Now here’s an interesting thing; books have been written, literally, about the fall of Kingfisher, and yet they somehow all manage to completely fail to mention this simple fact. So remarkable is this omission that I can’t see it as anything but deliberate. Criticism of the capitalist system is verboten in India today, except for Maoists and environmentalists, who are, as the government has repeatedly certified, enemies of the nation.

While in exile, and still making vague noises about returning in April, Mallya made an offer to return part (much less than half) of the loan amount to the banks. They turned the offer down. The government then, very late in the day, cancelled Mallya’s passport. It did no good, of course, in London; a place that shelters Russian oligarch crooks and Chechen jihadi terrorists won’t be in a hurry to throw out someone who has still immense personal funds at his disposal.

I am deliberately not suggesting that the Indian government sent back channel messages to Britain to not put Mallya on a plane back to India, even though, without a passport, he’d be an illegal resident in England. That would imply that the Indian government is not interested in getting him back to stand trial, which in turn means that the Indian government is complicit in his crimes and fraud. That couldn’t be, could it? Right?

After his passport was revoked, Mallya finally announced that he would never return to India, something that should have set the media afire, but didn’t; not a ripple. That was because by then the chattering heads on the telly were eagerly discussing something else entirely...

...the affair of the Augusta Westland Helicopter Deal.

[Image Source]

Before I begin on this, let me go over a little bit of recent history. You’ll see why this is important in a minute.

Currently, India is ruled by the Hindunazi BJP party of Prime Minister Narendrabhai Modi. It will be nothing new to readers of this blog when I repeat that I despise both the party and Modi himself; but I acknowledge that they genuinely won the last election, albeit with just 31% of the vote. Modi may be vile, and he may have betrayed all the dewy eyed expectations of his dupes, I mean voters – but he is a genuinely elected prime minister, and when he issues orders, said orders come from himself.

That was not the case, though, until 2014. From 2004 to 2014, for ten whole years, India was ruled by the Congress Party. The Congress was once genuinely socialist, though those days are long, long gone; today, though non-Hindunazi, it’s even more right wing than the BJP where Big Business is concerned. Also, the Congress is not really a political party; like most Indian parties except the Communists and some of the Hindunazi groups, it’s basically a private proprietorship.

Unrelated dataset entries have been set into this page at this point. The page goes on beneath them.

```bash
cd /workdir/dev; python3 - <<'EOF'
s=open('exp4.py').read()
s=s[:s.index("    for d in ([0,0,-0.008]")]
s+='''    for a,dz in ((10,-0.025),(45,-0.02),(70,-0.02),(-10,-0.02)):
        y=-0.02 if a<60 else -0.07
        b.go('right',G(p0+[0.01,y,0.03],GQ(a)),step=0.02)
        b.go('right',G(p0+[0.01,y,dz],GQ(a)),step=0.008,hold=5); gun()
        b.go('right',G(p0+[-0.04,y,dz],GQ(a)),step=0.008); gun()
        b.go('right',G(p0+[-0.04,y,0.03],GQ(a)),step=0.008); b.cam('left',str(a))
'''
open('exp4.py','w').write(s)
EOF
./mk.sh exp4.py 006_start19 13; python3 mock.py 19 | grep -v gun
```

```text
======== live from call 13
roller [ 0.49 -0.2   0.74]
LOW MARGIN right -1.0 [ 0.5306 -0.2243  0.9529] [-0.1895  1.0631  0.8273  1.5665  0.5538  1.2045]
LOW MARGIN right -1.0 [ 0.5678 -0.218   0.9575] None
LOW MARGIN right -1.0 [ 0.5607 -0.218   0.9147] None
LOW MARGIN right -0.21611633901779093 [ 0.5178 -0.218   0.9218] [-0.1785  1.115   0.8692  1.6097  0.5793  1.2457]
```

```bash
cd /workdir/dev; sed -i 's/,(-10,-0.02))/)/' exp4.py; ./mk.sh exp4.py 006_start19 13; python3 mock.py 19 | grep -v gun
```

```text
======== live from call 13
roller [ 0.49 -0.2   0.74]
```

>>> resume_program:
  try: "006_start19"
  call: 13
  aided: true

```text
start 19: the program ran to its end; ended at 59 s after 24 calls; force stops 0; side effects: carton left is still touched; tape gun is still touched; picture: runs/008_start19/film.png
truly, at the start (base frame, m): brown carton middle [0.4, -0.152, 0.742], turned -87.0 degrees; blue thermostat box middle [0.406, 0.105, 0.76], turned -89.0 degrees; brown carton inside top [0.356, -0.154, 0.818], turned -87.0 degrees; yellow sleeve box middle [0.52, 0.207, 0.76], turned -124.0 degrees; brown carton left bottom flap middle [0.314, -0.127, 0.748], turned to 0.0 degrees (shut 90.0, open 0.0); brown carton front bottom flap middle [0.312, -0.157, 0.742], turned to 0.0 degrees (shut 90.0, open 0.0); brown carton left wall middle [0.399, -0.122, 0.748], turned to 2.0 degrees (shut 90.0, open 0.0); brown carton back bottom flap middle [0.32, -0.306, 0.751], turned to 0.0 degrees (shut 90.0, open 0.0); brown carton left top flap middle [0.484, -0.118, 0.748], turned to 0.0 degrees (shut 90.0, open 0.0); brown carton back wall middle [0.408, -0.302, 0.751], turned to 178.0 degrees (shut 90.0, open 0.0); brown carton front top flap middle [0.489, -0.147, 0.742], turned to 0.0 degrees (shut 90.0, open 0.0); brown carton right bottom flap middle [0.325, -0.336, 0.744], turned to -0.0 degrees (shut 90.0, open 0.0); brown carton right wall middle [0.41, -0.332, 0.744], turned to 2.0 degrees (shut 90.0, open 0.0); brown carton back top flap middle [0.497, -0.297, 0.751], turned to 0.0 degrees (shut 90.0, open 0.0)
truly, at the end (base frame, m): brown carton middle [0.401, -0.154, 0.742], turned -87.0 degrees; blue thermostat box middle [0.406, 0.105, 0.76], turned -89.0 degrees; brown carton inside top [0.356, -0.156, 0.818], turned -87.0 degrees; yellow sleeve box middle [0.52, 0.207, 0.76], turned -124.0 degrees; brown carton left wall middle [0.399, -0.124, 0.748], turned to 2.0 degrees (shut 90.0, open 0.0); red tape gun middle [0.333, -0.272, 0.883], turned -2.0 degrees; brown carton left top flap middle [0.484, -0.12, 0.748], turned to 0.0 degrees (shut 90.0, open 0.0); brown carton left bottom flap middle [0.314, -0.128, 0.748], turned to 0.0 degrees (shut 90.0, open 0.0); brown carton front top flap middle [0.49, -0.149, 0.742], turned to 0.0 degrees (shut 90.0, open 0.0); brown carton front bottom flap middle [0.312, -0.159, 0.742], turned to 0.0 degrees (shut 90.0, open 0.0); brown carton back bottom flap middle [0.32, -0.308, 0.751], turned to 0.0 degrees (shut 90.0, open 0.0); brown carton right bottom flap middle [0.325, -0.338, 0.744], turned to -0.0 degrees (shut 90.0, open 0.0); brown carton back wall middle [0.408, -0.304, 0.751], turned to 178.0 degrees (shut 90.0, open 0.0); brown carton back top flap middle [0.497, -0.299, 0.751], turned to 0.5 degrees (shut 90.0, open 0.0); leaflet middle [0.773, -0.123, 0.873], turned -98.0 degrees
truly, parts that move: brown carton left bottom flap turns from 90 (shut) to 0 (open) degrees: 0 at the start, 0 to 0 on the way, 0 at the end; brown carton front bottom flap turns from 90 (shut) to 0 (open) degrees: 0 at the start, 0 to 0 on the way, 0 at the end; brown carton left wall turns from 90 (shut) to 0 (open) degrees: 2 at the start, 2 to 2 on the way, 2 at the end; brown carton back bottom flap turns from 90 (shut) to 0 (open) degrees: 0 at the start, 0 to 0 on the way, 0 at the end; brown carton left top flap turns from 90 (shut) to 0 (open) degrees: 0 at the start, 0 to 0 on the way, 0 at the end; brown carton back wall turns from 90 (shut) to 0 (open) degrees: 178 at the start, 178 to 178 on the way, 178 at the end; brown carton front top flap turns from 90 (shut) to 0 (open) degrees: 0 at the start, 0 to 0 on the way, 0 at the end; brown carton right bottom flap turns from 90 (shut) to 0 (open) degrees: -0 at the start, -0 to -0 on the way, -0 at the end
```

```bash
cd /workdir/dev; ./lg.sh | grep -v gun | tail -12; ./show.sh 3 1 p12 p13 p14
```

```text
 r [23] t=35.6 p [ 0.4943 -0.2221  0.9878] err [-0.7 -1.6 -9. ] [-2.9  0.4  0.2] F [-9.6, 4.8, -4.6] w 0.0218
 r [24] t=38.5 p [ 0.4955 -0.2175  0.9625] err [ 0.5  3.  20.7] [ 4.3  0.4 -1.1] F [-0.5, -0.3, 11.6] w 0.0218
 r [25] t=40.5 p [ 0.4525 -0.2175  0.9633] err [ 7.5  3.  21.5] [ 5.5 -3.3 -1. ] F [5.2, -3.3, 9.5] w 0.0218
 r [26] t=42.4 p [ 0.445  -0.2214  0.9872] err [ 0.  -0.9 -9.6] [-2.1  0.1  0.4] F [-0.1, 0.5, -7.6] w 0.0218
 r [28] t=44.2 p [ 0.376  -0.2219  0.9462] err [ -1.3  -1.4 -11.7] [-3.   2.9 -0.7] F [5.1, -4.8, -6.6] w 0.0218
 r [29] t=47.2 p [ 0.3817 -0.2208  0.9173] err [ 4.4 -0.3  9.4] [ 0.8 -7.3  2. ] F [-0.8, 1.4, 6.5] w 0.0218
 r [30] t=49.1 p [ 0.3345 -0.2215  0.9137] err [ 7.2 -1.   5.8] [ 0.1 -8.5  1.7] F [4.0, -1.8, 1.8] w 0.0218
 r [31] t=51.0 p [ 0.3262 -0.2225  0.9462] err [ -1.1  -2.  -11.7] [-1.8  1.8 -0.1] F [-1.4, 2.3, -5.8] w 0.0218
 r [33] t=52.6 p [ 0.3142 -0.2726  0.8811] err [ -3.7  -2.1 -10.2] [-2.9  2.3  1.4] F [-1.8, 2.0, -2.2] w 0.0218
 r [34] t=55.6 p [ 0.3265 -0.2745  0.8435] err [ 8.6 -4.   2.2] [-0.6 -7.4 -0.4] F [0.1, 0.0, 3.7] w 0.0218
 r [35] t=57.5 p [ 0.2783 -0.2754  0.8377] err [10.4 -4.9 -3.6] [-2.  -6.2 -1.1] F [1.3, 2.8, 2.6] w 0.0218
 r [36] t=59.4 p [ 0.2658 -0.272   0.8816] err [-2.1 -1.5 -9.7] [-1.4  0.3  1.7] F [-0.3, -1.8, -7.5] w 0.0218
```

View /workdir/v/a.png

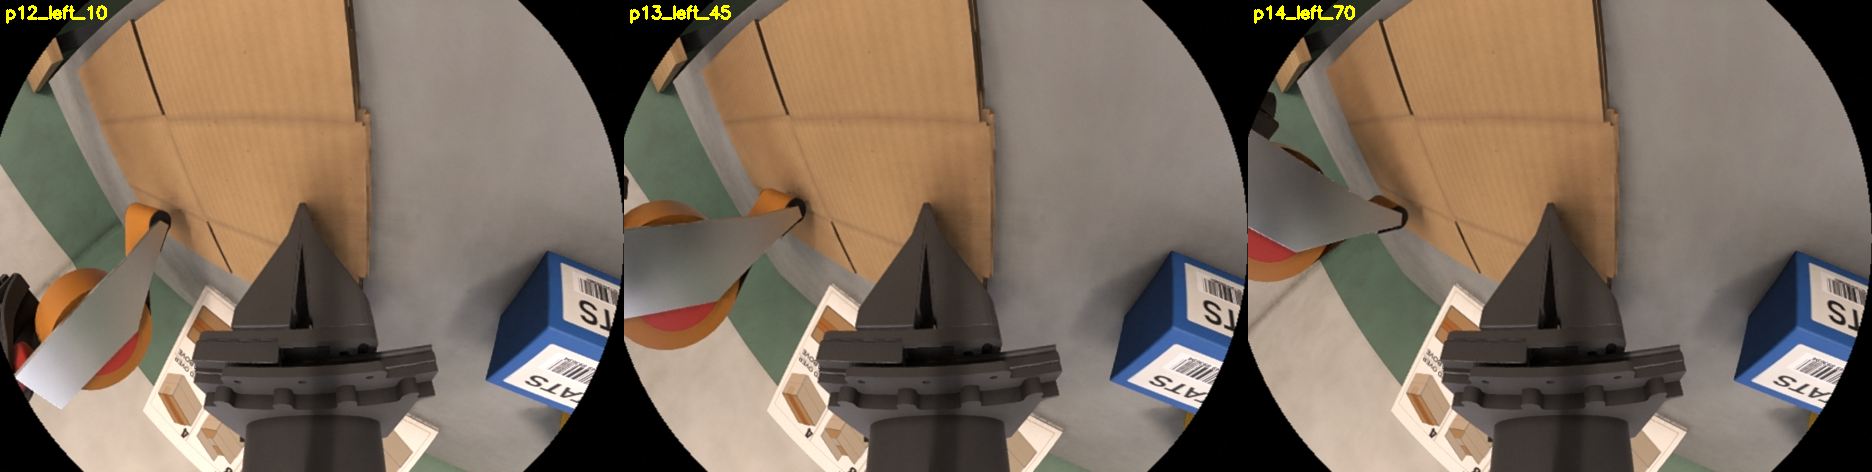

The owners of the Congress are the Nehru-Gandhi dynasty, currently represented by the Italian-born Sonia Gandhi and her son Rahul. Though they own the party (quite literally – it’s an open secret that the party’s funds are held in their names), they found a handy way of not taking responsibility for the actions of the government their party led; when they won the election in 2004, they installed a pliant, rubber-spined nonentity, one Manmohan Singh, as prime minister. Manmohan Singh had only one thing to commend him: he was totally colourless, utterly without any charisma or ability, and had never, not even once, won any election in his life, not even at the municipal level. He therefore had no political base whatsoever, and could never, under any circumstances, emerge as a threat to the dynasty within the party. It was known to everyone that all orders given by Manmohan Singh were passed on to him by the dynasty; he himself was a rubber stamp in a blue turban, no more.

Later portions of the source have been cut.